Aku masih belum bisa memejamkan mata, padahal waktu dikamar kost ini sudah menunjukkan pukul 11 malam. Masih terngiang di benakku tentang perkataan Farid siang tadi, sebuah keputusan besar untuk menyempurnakan separuh agamanya, yaitu menikah ! tiba-tiba muncul pertanyaan konyol di otakku, “kenapa kau tidak memutuskan hal yang sama seperti Farid Wan? Kuliahmu tinggal sebentar lagi, penghasilan? Orangtuamu kan kaya, punya beberapa perusahaan cabang, kau bisa meminta salah satu perusahaan mereka untuk ditangani, apalagi yang kau tunggu? “ suara hatiku mulai berorasi, mencoba untuk memancing emosiku. Hatiku benar, aku juga seharusnya sudah siap untuk menyempurnakan agamaku sekarang, studi dan penghasilan rasanya tidak terlalu menjadi beban bagiku. Meski aku memutuskan hidup mandiri dan tanpa fasilitas selain biaya kuliah, Papa sudah sangat berharap begitu aku lulus, aku akan menangani salah satu anak perusahaannya dibidang tekstil. Semenjak aku memutuskan untuk hijrah, aku dan Farid selalu bersaing untuk menjadi muslim terbaik atau fastabiqul khairat, meski aku sadar tidak mungkin untuk menyaingi Farid yang sudah lebih dulu berhijrah. Jika kali ini Farid dengan optimis berani untuk menikah ditengah kondisi yang sangat sederhana, kenapa aku tidak? . tapi tidak…aku mencoba menyingkirkan pikiranku yang konyol itu, pernikahan bukan sesuatu yang pantas dijadikan medan pertarungan amal, perlu kesiapan fisik dan mental. Pernikahan bukan sekedar mengucapkan ijab Kabul dan menghalalkan cinta dua orang manusia, tapi juga menjadikan pernikahan itu sebagai gerbang untuk melahirkan peradaban, generasa rabbani dan madani. Apalagi tugas seorang laki-laki dalam pernikahan bukan tugas yang mudah, menjadi imam bagi seorang istri dan ayah bagi anak-anak kelak, suatu pertanggungjawaban yang berat dihadapan Allah nanti, jika aku tidak bisa menjadi imam dalam keluargaku sendiri, apa yang harus kukatakan pada Allah akhirat kelak? Ya Rabb…apa yang sedang kupikirkan ini? Tak lama aku segera beristighfar, mecoba untuk menetralisir hati, meski begitu aku tetap tidak bisa memejamkan mata dan akhirnya memutuskan untuk berwudhu dan menghabiskan malam ini dengan sholat dan dzikir.

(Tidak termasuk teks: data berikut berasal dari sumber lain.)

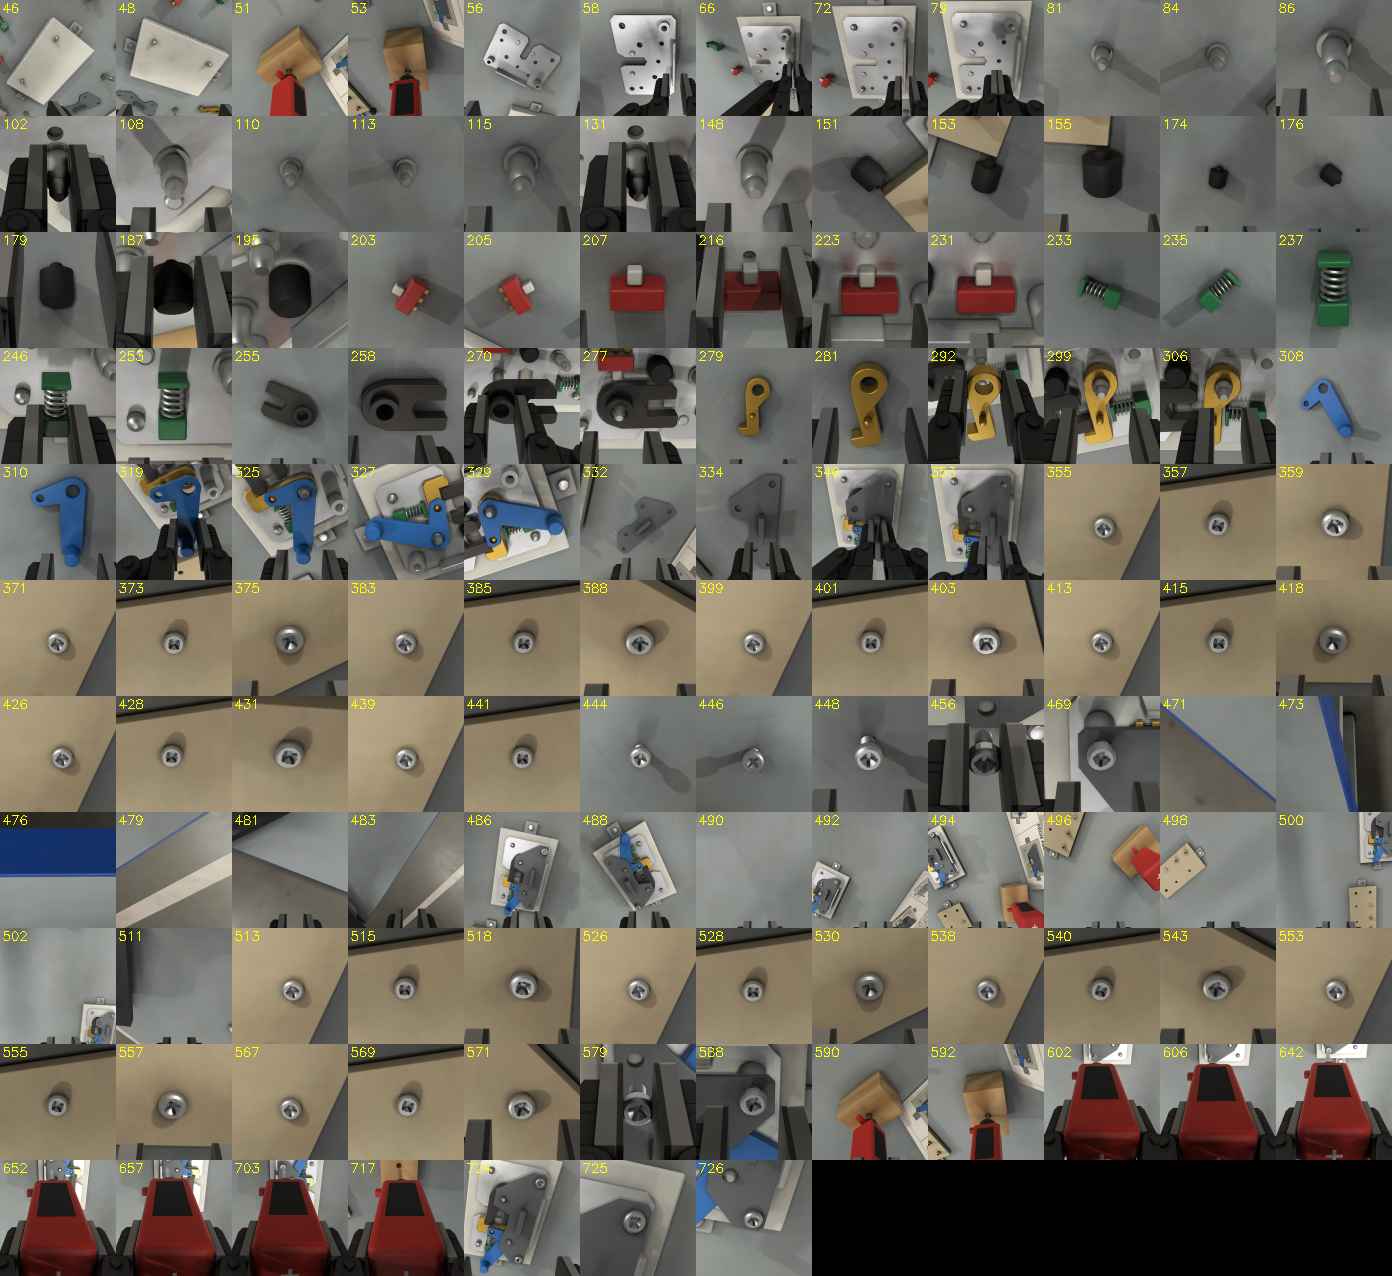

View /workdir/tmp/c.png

Aku baru terbangun ketika adzan subuh sudah berkumandang, rupanya ditengah dzikir tadi tanpa sadar aku tertidur. Meski hanya beberapa menit, aku baru ingat bahwa tadi aku sempat bermimpi. Ya..mimpi yang cukup aneh, aku sedang berada dihadapan laki-laki sambil menjabat tangannya dengan erat, dengan sabar aku dituntun untuk mengikuti ucapan laki-laki itu, dan aku menurut saja, tak jelas juga apa yang kuucapkan, tapi samar-samar kalimat yang terdengar adalah seperti kalimat yang diucapkan mempelai laki-laki dalam setiap akad nikah! Tak lama setelah itu, aku menghampiri sosok wanita yang begitu anggun berbalut pakaian pengantin berwarna putih, sangat tertutup dan mengenakan jilbab putih yang indah sekali, dengan khidmat dia mencium tanganku dan akupun membalas dengan mencium keningnya. Semua orang yang berada disana bersorak dan tanpa henti terus mengumandangkan sholawat, diantara mereka ada sosok yang begitu kukenal, Farid..dia tersenyum dengan penuh ketulusan padaku, tapi dia sendirian tanpa ditemani bidadarinya. Setelah itu semua pemandangan tiba-tiba tertutup kabut tebal dan suara adzan-lah yang berhasil menyadarkanku. Aku masih belum bisa melupakan mimpi tadi, apakah itu petunjuk bahwa aku juga sudah siap untuk menyempurnakan agamaku? Melakukan hal yang sama seperti Farid?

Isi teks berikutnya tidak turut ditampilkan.